やはり人の顔の好みが有る様に、靴の顔にも好みがあります。

注文頂いて1から靴を作る時は、どの様な顔が好みかを伺って、好みの顔の木型を作り、仮縫いの時に靴の形になって初対面と言う流れです。

そして、初対面の人の顔に駄目出しするのはどうかと思いますが、相手は靴ですので仮縫いの時に「少しぽっちゃりし過ぎ!もう少しほっそりした方が好み」等と直球の駄目出し頂ければ、本製作までに修正を加えてより好みの顔にしあげる事が出来ます。
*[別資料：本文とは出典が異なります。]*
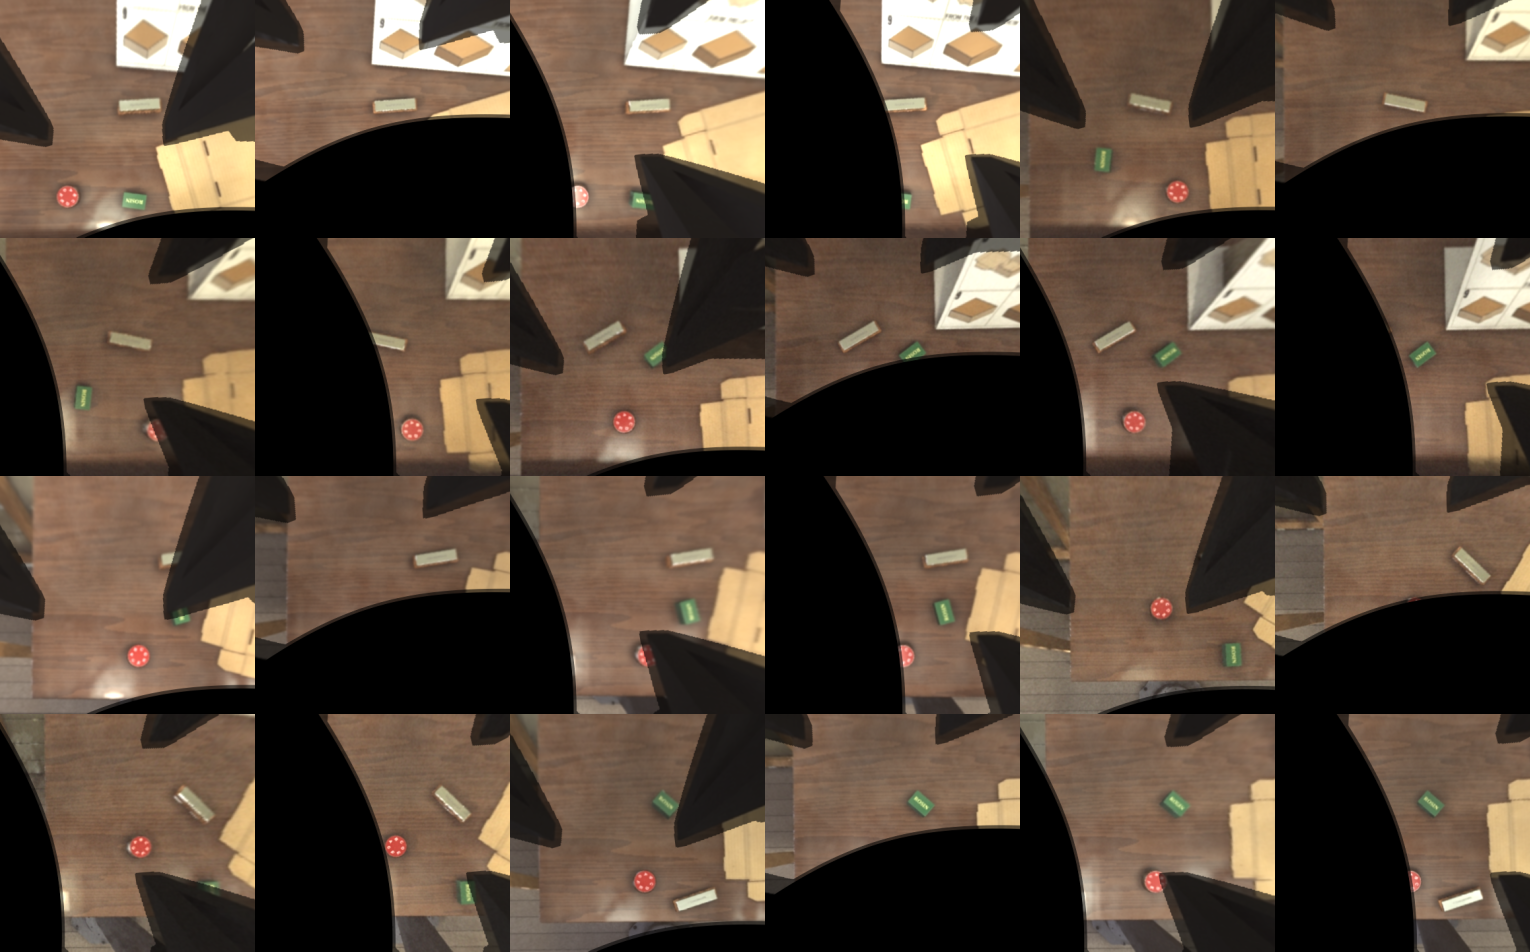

写真奥の木型は理想の顔作りの最中で、これら手前の靴は駄目出しを経て完成した靴です。

ご注文頂いて靴を製作する際は、実際に足を採寸して、足に合うフィッテイングの靴を作りますが、靴の中では足の爪先から靴の爪先の間には空間が有ります。これを捨て寸と言い、足長、形に関係なく捨て寸内での形作りは自由なのです。

自分の足がぽってりしているからと言って、ほっそりした爪先の靴が作れないと言う訳では有りません。捨て寸を上手く利用したり、デザイン、型紙で工夫する事で理想に近づける事が可能です。